そして、ありとあらゆるサービスを享受するべく、可能な限りの贅を尽くしているところである。

 

コーヒーのおかわりを何回しただろうか。キャビンアテンダントも、わたしの座席からのコールランプがつくと、自ずとブラックコーヒーを持って現れるようになった。

「ついでにスナックも・・・」

これも毎回であるため、隣りに座るアメリカ人も驚きの品々が登場した。サンドウィッチにパウンドケーキ、抹茶チョコ、おかき、ポテトチップスなどなど、機内に積んであるありとあらゆる食糧が運ばれてくるのだ。

 

飲み食いと排出を繰り返すうちに、とうとうスナックのストックも底を尽きてしまった。そこでわたしは、食事に付いてくるパンの余りとバターを持ってきてほしいと頼んだ。

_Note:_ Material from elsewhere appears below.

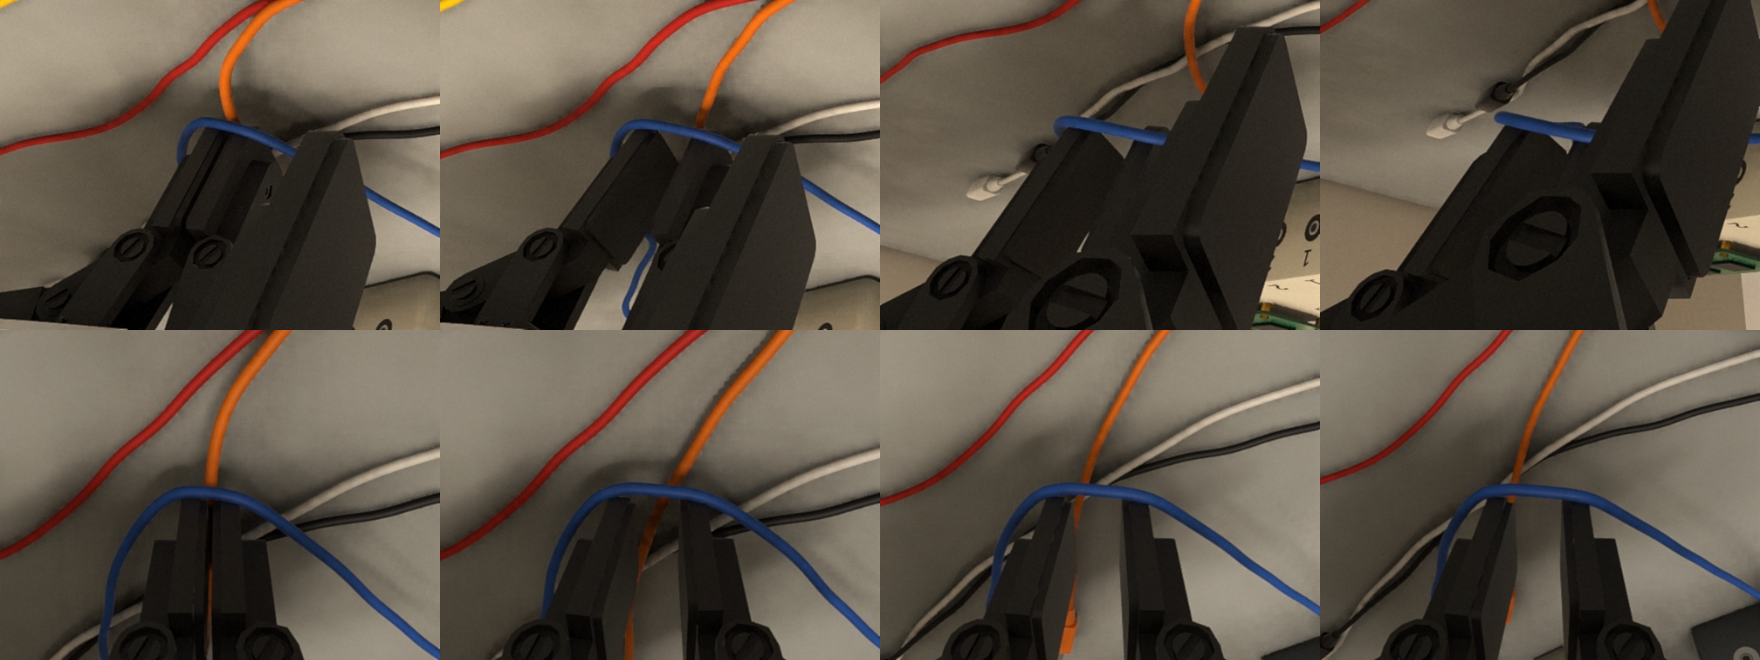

もはや苦笑いのキャビンアテンダントと隣りのアメリカ人。だがこちらも真剣勝負なわけで、生半可な気持ちでは挑んでいない。

 

そういえば、かつてイギリスへ向かう機内で、ハーゲンダッツアイスの在庫を一挙に引き受けたことを思い出す。

あのときも、食後のコーヒーをおかわりしながら、

「アイスの余りはないの?」

と尋ねたところ、茶目っ気たっぷりの若いクルーが、両手いっぱいにハーゲンダッツを抱えてわたしのところへ戻って来たのだ。

 

「好きなだけどうぞ」

 

なかなかオツなジョークをかます女性である。

とりあえず5個ほど食べた時点で、残りのアイスが溶け始めた。周囲の乗客に「アイス食べない?」と売りつけるも、怪訝そうな顔で断られる。

しかたなく席を立つと、前方で赤ちゃんをあやしている、アフリカ系の民族衣装に身を包んだ母親に近づき、アイスを勧めてみた。最初は驚いたような、それでいて訝しげにわたしを注視していたが、しばらくすると、

「ありがとう。さっきのアイス食べ損ねたのよ」

と、笑顔で受け取ってくれた。

 

(そうか。食事のときに赤ちゃんの世話をしていたから、アイスを食べられなかったのか)

 

であればもっと早く届けてあげればよかった。容器を掴めばフニャフニャするようなアイスより、指が凍傷になるほどの固形状態で手渡したかった。

母親は自分のことより我が子を優先する。ましてや赤子となれば、おちおち寝てもいられまい。そんな多忙な母親に、せめて少しでも美味しいハーゲンダッツを食べさせてあげたかった。

 

――そんな後悔の記憶がよみがえる。

 

そして今、残り物のパンを頬張りながらキーボードを叩いているわたし。

軽食も含めると、かれこれ5回は食事を済ませたことになる。コーヒーなど15杯近く飲んでいるわけで、かなりのハイペースで航空運賃の回収ができているのではなかろうか。

 

(空の上ということを考慮して、コーヒー一杯500円だとして・・・ダメだ、全然元が取れてない!)

 

あぁ、回収ノルマは「コーヒー100杯」といったところか。